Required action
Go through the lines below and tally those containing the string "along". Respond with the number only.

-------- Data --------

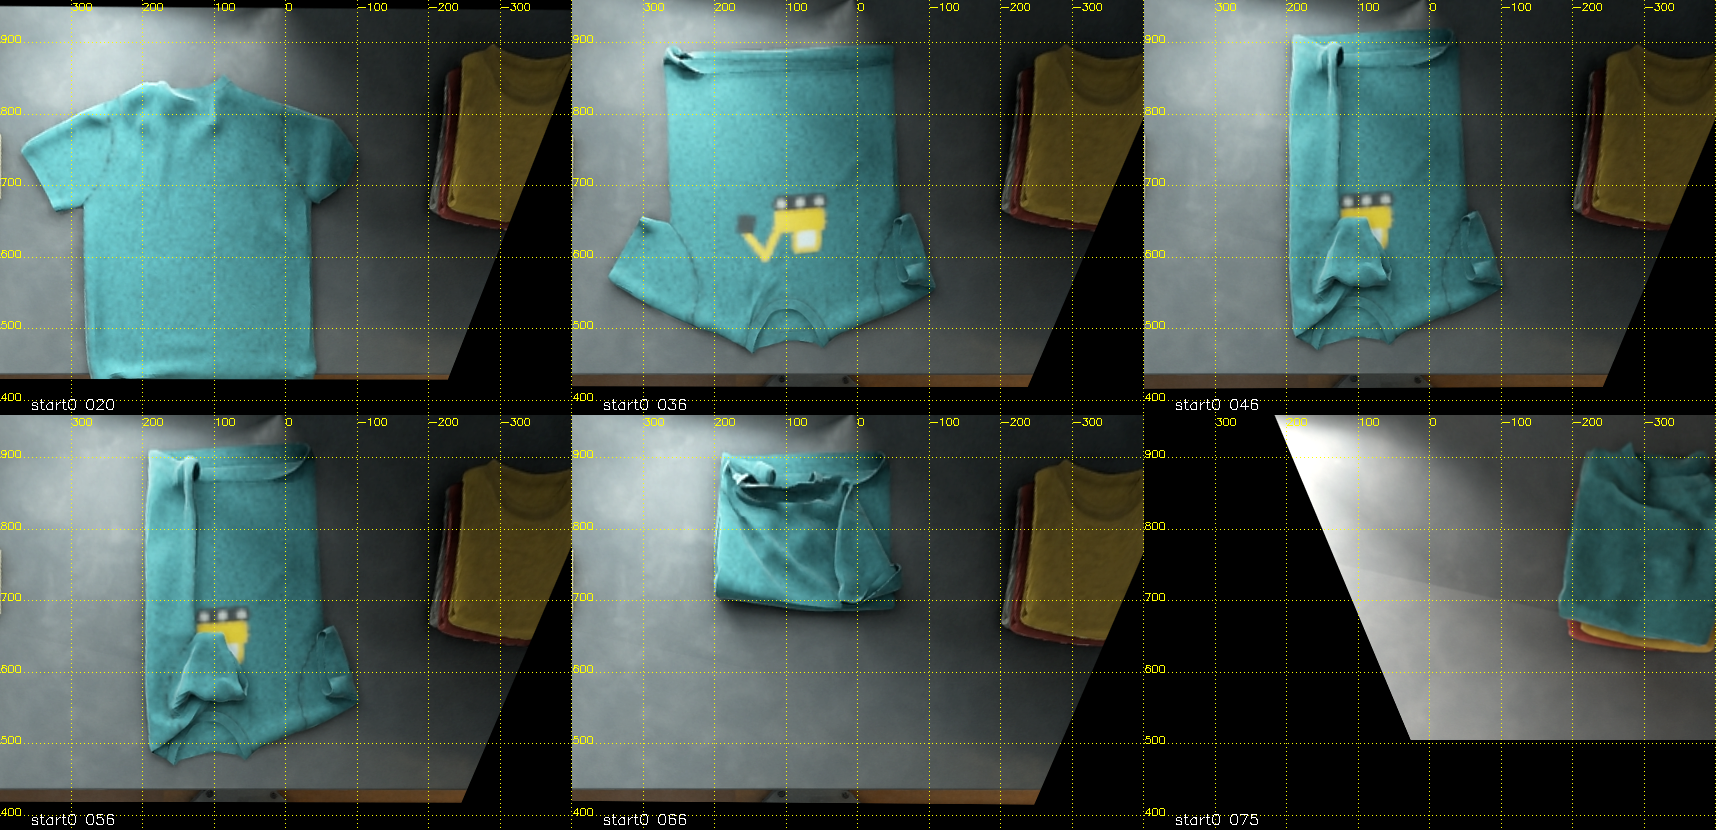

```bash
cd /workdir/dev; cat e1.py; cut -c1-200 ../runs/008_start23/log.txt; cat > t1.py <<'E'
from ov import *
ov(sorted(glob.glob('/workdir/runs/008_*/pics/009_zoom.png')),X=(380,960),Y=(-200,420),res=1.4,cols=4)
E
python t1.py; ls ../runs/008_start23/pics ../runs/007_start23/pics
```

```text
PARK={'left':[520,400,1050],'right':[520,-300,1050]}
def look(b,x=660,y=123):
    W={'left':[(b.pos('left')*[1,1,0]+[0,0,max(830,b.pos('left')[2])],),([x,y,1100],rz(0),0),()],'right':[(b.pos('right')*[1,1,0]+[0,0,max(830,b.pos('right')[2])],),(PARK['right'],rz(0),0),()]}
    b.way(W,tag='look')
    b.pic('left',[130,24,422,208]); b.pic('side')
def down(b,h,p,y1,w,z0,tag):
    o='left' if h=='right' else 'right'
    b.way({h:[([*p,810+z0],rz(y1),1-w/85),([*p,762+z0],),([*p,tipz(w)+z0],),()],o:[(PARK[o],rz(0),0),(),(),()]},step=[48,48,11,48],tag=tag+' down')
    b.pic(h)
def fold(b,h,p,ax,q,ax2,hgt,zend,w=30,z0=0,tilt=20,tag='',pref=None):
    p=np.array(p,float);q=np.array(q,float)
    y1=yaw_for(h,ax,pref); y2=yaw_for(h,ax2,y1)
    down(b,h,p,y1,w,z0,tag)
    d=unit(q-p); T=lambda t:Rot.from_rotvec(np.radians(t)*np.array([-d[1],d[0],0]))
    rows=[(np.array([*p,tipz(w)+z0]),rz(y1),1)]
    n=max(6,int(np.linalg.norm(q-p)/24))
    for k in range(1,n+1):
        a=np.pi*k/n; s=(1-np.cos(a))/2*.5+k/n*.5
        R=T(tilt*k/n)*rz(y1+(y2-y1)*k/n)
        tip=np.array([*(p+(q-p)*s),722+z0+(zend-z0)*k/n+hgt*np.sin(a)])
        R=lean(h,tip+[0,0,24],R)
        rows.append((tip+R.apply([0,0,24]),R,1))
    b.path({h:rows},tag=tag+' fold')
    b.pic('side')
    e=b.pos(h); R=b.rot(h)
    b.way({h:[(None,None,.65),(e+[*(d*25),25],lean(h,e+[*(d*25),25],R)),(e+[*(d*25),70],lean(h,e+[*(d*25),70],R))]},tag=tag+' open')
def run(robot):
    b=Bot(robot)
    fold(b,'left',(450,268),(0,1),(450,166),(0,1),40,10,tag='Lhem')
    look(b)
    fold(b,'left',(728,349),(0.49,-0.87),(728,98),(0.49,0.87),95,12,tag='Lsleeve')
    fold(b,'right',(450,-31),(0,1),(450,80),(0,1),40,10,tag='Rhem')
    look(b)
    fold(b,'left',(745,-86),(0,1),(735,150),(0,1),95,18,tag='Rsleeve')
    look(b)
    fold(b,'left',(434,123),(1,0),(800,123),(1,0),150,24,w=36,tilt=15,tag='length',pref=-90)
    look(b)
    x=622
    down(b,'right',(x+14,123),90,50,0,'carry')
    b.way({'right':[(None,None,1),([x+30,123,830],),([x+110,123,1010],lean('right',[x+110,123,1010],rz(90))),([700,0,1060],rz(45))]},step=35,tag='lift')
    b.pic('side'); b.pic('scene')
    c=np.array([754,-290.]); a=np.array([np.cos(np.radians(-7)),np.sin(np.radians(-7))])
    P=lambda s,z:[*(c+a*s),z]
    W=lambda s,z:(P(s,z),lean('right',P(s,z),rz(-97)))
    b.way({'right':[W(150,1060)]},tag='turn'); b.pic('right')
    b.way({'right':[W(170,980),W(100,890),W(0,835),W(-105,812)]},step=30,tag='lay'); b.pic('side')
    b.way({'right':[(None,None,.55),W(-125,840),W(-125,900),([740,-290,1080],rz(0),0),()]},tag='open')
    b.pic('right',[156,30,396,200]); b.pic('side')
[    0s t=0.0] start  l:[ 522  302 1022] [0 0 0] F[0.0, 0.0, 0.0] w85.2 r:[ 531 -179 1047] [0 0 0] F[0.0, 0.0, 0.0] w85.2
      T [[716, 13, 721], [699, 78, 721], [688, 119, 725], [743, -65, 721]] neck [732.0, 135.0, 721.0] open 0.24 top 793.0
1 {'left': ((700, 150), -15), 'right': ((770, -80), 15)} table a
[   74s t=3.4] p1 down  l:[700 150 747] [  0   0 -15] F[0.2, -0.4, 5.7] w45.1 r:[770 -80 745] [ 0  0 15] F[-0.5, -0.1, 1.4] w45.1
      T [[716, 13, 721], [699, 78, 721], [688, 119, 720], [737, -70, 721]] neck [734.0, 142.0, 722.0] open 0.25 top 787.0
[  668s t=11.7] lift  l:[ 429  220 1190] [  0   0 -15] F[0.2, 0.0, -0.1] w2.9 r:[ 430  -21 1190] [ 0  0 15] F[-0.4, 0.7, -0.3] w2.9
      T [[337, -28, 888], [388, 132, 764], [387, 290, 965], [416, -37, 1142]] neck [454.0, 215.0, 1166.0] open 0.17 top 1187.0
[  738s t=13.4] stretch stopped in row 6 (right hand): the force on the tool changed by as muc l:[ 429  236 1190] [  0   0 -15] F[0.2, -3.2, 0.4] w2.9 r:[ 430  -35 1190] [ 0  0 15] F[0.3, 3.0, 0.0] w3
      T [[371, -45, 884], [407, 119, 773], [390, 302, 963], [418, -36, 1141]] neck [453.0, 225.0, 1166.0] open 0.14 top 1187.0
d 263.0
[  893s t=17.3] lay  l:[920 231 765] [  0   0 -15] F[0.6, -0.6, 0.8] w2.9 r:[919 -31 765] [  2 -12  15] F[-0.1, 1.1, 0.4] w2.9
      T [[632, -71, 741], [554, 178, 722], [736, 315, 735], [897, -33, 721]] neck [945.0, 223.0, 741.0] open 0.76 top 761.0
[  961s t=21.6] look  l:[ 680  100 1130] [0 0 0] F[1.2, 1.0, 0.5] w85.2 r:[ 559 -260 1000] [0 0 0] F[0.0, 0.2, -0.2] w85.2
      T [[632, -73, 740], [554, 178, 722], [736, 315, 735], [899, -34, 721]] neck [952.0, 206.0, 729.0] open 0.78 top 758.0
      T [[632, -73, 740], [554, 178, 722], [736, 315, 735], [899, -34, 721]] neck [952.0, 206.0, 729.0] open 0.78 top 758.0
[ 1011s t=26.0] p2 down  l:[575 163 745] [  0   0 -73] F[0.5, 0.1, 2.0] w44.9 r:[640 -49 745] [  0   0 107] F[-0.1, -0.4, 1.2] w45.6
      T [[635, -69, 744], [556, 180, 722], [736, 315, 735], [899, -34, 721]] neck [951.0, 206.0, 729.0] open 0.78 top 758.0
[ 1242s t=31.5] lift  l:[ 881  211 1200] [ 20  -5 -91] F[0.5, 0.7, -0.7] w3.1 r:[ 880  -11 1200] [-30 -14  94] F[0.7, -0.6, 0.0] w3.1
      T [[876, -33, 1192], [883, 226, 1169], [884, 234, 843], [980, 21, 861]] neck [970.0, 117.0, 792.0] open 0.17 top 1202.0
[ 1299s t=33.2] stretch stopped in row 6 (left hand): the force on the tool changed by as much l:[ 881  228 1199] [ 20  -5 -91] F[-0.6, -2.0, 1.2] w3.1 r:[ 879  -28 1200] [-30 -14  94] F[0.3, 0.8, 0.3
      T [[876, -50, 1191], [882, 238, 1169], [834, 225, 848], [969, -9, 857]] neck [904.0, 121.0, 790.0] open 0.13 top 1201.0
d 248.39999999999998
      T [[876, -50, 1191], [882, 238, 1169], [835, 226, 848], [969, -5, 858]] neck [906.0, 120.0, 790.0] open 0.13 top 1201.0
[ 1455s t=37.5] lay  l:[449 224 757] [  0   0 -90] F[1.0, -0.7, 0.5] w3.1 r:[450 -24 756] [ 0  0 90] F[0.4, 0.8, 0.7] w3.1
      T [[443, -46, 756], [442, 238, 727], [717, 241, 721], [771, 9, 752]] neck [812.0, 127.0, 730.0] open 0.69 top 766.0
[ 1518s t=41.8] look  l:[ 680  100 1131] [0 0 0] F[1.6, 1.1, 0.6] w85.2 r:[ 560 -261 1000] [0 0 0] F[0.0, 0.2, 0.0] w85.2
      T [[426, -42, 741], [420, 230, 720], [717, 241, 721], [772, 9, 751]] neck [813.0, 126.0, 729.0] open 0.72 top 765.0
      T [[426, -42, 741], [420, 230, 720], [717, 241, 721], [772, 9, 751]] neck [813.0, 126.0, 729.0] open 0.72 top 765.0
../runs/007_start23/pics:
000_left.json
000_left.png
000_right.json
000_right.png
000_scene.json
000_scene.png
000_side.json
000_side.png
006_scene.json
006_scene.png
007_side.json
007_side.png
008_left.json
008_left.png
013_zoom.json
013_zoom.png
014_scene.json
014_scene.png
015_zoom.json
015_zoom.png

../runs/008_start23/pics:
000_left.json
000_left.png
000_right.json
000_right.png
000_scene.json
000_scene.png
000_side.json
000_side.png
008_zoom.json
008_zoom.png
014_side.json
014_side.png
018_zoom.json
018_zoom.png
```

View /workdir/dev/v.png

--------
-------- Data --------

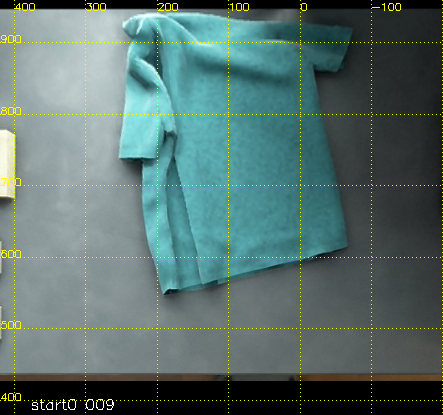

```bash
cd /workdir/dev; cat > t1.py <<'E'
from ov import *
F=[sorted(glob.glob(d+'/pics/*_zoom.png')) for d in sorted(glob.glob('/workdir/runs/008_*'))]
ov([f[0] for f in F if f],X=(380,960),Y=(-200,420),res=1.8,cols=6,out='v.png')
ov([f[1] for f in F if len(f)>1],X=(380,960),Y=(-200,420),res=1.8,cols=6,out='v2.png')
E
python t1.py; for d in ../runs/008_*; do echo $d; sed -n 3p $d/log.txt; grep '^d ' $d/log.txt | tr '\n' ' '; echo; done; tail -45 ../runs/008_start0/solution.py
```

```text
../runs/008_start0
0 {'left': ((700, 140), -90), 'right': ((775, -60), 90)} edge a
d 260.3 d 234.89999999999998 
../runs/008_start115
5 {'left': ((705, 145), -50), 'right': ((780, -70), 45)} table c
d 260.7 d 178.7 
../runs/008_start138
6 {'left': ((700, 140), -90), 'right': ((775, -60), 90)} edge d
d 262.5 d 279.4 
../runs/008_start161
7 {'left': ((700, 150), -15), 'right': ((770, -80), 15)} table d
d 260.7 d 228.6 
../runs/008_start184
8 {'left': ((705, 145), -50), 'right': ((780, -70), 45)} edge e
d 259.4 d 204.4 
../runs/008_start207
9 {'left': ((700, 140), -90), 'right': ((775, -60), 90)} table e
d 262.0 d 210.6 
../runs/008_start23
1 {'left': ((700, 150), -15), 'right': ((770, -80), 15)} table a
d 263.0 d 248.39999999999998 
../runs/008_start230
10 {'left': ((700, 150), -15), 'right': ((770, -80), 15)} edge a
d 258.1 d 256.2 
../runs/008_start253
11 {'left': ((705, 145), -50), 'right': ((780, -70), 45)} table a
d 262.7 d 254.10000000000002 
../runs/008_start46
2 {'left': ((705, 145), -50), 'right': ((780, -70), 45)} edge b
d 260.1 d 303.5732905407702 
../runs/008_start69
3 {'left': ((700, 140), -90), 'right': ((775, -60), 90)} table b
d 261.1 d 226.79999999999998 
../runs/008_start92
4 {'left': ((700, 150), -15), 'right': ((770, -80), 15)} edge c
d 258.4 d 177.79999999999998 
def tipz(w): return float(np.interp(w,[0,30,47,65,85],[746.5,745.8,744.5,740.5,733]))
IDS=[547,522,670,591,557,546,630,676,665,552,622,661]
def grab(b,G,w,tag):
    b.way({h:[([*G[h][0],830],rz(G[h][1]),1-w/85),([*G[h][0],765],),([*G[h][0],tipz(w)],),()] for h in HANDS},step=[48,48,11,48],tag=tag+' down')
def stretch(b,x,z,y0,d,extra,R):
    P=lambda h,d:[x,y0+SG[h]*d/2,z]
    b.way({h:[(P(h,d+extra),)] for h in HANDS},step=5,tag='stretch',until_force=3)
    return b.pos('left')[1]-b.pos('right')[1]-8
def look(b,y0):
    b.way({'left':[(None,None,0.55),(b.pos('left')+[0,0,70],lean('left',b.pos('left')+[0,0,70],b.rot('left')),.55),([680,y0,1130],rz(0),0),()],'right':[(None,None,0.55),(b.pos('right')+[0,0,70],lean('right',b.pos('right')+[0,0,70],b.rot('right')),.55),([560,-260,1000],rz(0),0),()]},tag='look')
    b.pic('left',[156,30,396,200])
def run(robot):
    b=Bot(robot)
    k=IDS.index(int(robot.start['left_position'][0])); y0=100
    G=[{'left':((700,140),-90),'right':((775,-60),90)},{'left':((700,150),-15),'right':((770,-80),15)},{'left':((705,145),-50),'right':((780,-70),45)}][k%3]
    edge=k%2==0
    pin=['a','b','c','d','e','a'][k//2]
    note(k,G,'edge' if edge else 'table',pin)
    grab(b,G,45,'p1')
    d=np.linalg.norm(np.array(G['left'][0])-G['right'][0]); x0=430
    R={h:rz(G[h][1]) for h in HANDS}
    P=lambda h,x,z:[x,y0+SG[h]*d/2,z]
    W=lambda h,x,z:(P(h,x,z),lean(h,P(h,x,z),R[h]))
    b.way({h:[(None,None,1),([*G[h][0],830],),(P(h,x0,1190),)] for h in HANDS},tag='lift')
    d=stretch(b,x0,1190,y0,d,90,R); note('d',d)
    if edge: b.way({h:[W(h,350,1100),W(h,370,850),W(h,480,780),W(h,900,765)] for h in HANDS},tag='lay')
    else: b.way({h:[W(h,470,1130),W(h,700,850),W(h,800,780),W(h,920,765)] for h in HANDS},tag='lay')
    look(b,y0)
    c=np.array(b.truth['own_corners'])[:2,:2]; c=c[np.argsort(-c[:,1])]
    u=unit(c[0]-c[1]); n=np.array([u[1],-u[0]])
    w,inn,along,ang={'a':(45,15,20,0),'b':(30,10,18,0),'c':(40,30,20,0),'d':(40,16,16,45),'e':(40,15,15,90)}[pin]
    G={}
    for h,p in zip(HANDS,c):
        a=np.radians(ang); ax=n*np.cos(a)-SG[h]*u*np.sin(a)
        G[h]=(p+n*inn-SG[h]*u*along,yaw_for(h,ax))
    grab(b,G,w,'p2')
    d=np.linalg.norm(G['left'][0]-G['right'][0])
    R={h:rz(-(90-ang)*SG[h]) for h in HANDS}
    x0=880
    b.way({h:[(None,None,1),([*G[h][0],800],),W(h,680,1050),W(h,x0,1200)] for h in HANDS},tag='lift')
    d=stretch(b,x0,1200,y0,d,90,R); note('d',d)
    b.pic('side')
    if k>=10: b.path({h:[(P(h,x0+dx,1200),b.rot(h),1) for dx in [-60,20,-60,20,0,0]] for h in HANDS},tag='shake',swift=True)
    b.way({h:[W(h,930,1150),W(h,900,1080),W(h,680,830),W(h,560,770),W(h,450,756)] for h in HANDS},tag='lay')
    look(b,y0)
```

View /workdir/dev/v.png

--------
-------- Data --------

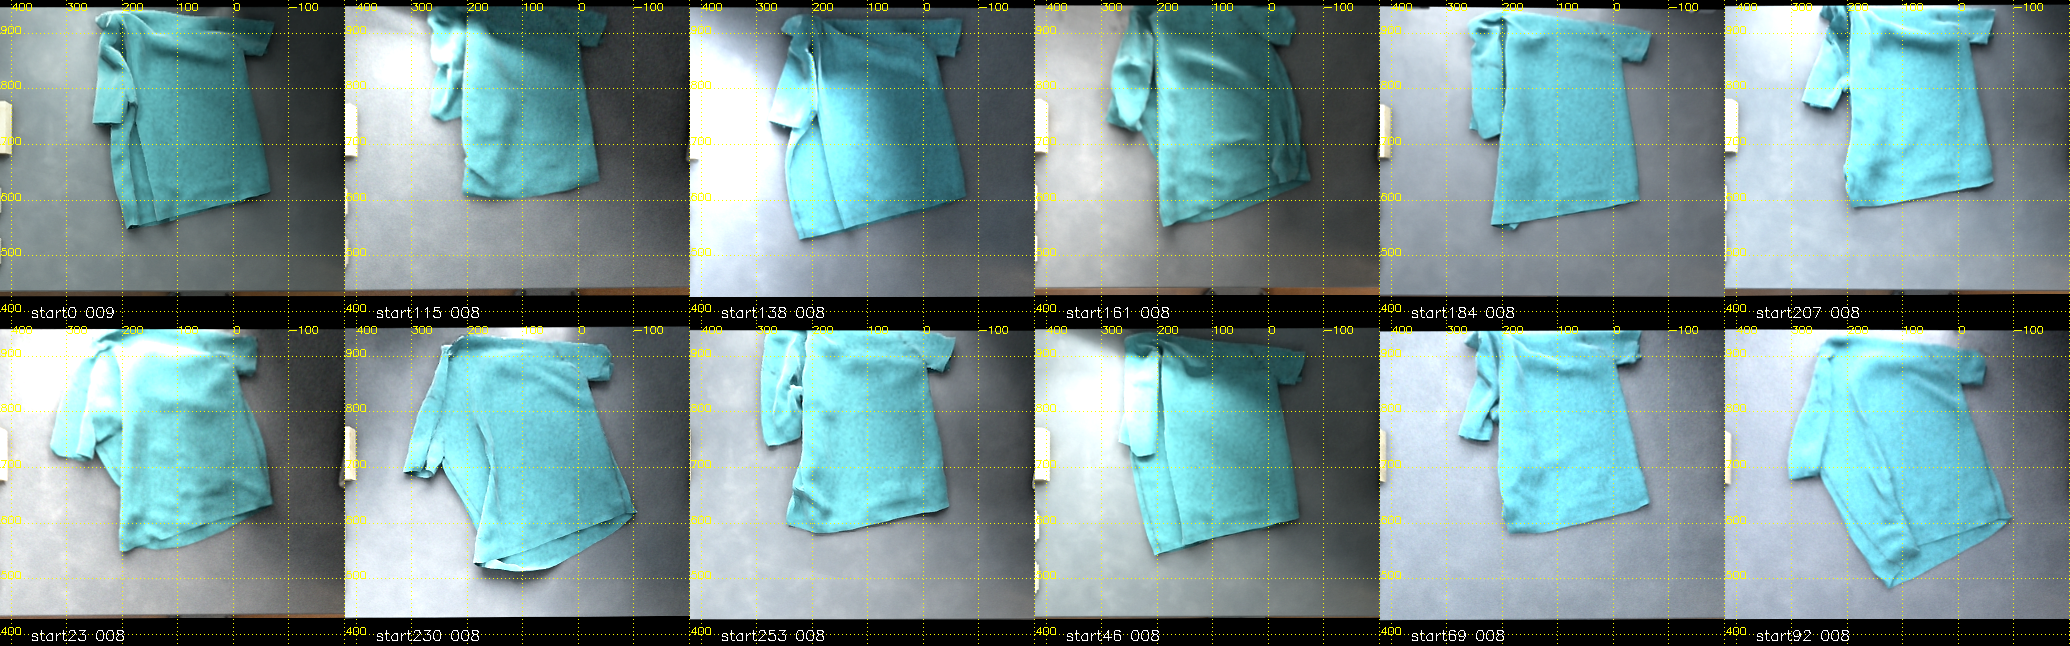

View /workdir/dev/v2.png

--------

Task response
2